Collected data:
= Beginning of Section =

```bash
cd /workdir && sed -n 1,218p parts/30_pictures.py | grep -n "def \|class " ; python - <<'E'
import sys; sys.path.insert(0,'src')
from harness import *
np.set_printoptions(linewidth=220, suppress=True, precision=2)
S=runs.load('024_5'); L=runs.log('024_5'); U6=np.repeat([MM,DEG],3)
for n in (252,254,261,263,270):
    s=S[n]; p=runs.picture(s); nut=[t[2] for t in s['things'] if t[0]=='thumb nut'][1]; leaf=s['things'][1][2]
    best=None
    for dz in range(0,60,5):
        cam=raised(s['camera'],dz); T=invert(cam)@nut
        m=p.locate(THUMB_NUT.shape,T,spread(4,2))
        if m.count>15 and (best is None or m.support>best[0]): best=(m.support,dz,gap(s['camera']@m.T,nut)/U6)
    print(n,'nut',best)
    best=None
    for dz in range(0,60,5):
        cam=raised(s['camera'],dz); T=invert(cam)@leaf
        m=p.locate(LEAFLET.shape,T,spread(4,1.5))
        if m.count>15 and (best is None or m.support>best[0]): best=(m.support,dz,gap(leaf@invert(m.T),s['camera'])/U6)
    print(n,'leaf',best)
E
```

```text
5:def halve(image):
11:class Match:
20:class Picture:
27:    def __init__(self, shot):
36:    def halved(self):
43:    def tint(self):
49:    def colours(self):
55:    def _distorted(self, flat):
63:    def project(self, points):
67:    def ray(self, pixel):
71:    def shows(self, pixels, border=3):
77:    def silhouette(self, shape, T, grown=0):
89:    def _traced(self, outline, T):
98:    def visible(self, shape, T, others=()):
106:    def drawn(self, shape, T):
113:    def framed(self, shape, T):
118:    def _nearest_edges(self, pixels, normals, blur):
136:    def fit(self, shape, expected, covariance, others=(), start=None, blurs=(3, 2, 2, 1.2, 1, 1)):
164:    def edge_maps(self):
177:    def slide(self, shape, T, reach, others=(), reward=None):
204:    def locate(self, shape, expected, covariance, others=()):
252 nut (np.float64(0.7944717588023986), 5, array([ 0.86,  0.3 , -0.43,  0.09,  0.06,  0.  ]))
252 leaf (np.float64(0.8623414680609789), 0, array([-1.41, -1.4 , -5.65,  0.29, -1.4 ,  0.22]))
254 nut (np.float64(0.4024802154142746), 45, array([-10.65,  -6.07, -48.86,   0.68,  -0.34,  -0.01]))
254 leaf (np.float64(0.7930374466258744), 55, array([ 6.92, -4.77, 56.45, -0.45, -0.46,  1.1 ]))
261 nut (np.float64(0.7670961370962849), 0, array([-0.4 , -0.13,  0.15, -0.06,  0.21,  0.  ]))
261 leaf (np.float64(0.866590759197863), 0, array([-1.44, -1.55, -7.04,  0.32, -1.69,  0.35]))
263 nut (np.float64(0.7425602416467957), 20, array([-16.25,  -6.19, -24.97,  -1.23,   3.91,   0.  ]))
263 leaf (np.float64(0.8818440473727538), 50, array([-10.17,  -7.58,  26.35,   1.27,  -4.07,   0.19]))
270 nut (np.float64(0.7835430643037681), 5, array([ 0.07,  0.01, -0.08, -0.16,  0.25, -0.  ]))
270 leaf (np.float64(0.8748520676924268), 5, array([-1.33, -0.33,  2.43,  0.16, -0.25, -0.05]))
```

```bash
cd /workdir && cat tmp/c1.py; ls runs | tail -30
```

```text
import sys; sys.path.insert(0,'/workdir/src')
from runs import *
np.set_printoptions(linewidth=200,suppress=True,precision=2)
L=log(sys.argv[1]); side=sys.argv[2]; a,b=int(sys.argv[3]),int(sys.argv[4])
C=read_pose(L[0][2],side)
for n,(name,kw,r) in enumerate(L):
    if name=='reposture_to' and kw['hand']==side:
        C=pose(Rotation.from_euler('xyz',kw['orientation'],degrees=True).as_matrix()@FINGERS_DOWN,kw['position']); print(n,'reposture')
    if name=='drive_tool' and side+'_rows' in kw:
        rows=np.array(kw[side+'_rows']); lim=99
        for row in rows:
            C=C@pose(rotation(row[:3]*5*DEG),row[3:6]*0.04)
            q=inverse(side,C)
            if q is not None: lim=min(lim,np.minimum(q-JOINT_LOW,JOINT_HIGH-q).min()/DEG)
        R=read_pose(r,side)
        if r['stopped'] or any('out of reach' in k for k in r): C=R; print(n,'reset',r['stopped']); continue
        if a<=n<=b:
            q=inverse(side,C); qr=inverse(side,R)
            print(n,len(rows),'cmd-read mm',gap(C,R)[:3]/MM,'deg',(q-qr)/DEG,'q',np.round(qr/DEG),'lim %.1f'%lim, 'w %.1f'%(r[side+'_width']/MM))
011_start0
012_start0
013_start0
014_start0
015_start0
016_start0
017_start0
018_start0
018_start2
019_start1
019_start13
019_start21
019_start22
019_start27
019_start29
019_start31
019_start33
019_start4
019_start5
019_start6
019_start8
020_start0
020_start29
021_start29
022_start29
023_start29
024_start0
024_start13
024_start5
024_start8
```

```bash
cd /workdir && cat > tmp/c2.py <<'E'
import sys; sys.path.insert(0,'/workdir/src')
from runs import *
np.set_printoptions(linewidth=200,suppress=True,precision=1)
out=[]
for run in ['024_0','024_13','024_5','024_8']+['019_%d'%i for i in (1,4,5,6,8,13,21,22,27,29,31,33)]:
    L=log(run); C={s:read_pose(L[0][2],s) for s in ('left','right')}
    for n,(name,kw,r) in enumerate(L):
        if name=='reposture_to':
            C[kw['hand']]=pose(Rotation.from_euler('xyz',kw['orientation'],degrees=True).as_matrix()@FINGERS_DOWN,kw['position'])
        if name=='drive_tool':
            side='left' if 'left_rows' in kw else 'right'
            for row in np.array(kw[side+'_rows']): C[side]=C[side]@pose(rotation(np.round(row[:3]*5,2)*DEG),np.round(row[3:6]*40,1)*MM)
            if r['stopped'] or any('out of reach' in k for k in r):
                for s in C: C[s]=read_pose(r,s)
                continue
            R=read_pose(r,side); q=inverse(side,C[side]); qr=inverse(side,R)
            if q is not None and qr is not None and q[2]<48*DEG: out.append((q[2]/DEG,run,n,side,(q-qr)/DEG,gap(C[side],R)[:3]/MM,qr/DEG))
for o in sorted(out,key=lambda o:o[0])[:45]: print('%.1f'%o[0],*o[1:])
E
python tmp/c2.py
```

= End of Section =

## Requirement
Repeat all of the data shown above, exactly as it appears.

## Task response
```bash
cd /workdir && sed -n 1,218p parts/30_pictures.py | grep -n "def \|class " ; python - <<'E'
import sys; sys.path.insert(0,'src')
from harness import *
np.set_printoptions(linewidth=220, suppress=True, precision=2)
S=runs.load('024_5'); L=runs.log('024_5'); U6=np.repeat([MM,DEG],3)
for n in (252,254,261,263,270):
    s=S[n]; p=runs.picture(s); nut=[t[2] for t in s['things'] if t[0]=='thumb nut'][1]; leaf=s['things'][1][2]
    best=None
    for dz in range(0,60,5):
        cam=raised(s['camera'],dz); T=invert(cam)@nut
        m=p.locate(THUMB_NUT.shape,T,spread(4,2))
        if m.count>15 and (best is None or m.support>best[0]): best=(m.support,dz,gap(s['camera']@m.T,nut)/U6)
    print(n,'nut',best)
    best=None
    for dz in range(0,60,5):
        cam=raised(s['camera'],dz); T=invert(cam)@leaf
        m=p.locate(LEAFLET.shape,T,spread(4,1.5))
        if m.count>15 and (best is None or m.support>best[0]): best=(m.support,dz,gap(leaf@invert(m.T),s['camera'])/U6)
    print(n,'leaf',best)
E
```

```text
5:def halve(image):
11:class Match:
20:class Picture:
27:    def __init__(self, shot):
36:    def halved(self):
43:    def tint(self):
49:    def colours(self):
55:    def _distorted(self, flat):
63:    def project(self, points):
67:    def ray(self, pixel):
71:    def shows(self, pixels, border=3):
77:    def silhouette(self, shape, T, grown=0):
89:    def _traced(self, outline, T):
98:    def visible(self, shape, T, others=()):
106:    def drawn(self, shape, T):
113:    def framed(self, shape, T):
118:    def _nearest_edges(self, pixels, normals, blur):
136:    def fit(self, shape, expected, covariance, others=(), start=None, blurs=(3, 2, 2, 1.2, 1, 1)):
164:    def edge_maps(self):
177:    def slide(self, shape, T, reach, others=(), reward=None):
204:    def locate(self, shape, expected, covariance, others=()):
252 nut (np.float64(0.7944717588023986), 5, array([ 0.86,  0.3 , -0.43,  0.09,  0.06,  0.  ]))
252 leaf (np.float64(0.8623414680609789), 0, array([-1.41, -1.4 , -5.65,  0.29, -1.4 ,  0.22]))
254 nut (np.float64(0.4024802154142746), 45, array([-10.65,  -6.07, -48.86,   0.68,  -0.34,  -0.01]))
254 leaf (np.float64(0.7930374466258744), 55, array([ 6.92, -4.77, 56.45, -0.45, -0.46,  1.1 ]))
261 nut (np.float64(0.7670961370962849), 0, array([-0.4 , -0.13,  0.15, -0.06,  0.21,  0.  ]))
261 leaf (np.float64(0.866590759197863), 0, array([-1.44, -1.55, -7.04,  0.32, -1.69,  0.35]))
263 nut (np.float64(0.7425602416467957), 20, array([-16.25,  -6.19, -24.97,  -1.23,   3.91,   0.  ]))
263 leaf (np.float64(0.8818440473727538), 50, array([-10.17,  -7.58,  26.35,   1.27,  -4.07,   0.19]))
270 nut (np.float64(0.7835430643037681), 5, array([ 0.07,  0.01, -0.08, -0.16,  0.25, -0.  ]))
270 leaf (np.float64(0.8748520676924268), 5, array([-1.33, -0.33,  2.43,  0.16, -0.25, -0.05]))
```

```bash
cd /workdir && cat tmp/c1.py; ls runs | tail -30
```

```text
import sys; sys.path.insert(0,'/workdir/src')
from runs import *
np.set_printoptions(linewidth=200,suppress=True,precision=2)
L=log(sys.argv[1]); side=sys.argv[2]; a,b=int(sys.argv[3]),int(sys.argv[4])
C=read_pose(L[0][2],side)
for n,(name,kw,r) in enumerate(L):
    if name=='reposture_to' and kw['hand']==side:
        C=pose(Rotation.from_euler('xyz',kw['orientation'],degrees=True).as_matrix()@FINGERS_DOWN,kw['position']); print(n,'reposture')
    if name=='drive_tool' and side+'_rows' in kw:
        rows=np.array(kw[side+'_rows']); lim=99
        for row in rows:
            C=C@pose(rotation(row[:3]*5*DEG),row[3:6]*0.04)
            q=inverse(side,C)
            if q is not None: lim=min(lim,np.minimum(q-JOINT_LOW,JOINT_HIGH-q).min()/DEG)
        R=read_pose(r,side)
        if r['stopped'] or any('out of reach' in k for k in r): C=R; print(n,'reset',r['stopped']); continue
        if a<=n<=b:
            q=inverse(side,C); qr=inverse(side,R)
            print(n,len(rows),'cmd-read mm',gap(C,R)[:3]/MM,'deg',(q-qr)/DEG,'q',np.round(qr/DEG),'lim %.1f'%lim, 'w %.1f'%(r[side+'_width']/MM))
011_start0
012_start0
013_start0
014_start0
015_start0
016_start0
017_start0
018_start0
018_start2
019_start1
019_start13
019_start21
019_start22
019_start27
019_start29
019_start31
019_start33
019_start4
019_start5
019_start6
019_start8
020_start0
020_start29
021_start29
022_start29
023_start29
024_start0
024_start13
024_start5
024_start8
```

```bash
cd /workdir && cat > tmp/c2.py <<'E'
import sys; sys.path.insert(0,'/workdir/src')
from runs import *
np.set_printoptions(linewidth=200,suppress=True,precision=1)
out=[]
for run in ['024_0','024_13','024_5','024_8']+['019_%d'%i for i in (1,4,5,6,8,13,21,22,27,29,31,33)]:
    L=log(run); C={s:read_pose(L[0][2],s) for s in ('left','right')}
    for n,(name,kw,r) in enumerate(L):
        if name=='reposture_to':
            C[kw['hand']]=pose(Rotation.from_euler('xyz',kw['orientation'],degrees=True).as_matrix()@FINGERS_DOWN,kw['position'])
        if name=='drive_tool':
            side='left' if 'left_rows' in kw else 'right'
            for row in np.array(kw[side+'_rows']): C[side]=C[side]@pose(rotation(np.round(row[:3]*5,2)*DEG),np.round(row[3:6]*40,1)*MM)
            if r['stopped'] or any('out of reach' in k for k in r):
                for s in C: C[s]=read_pose(r,s)
                continue
            R=read_pose(r,side); q=inverse(side,C[side]); qr=inverse(side,R)
            if q is not None and qr is not None and q[2]<48*DEG: out.append((q[2]/DEG,run,n,side,(q-qr)/DEG,gap(C[side],R)[:3]/MM,qr/DEG))
for o in sorted(out,key=lambda o:o[0])[:45]: print('%.1f'%o[0],*o[1:])
E
python tmp/c2.py
```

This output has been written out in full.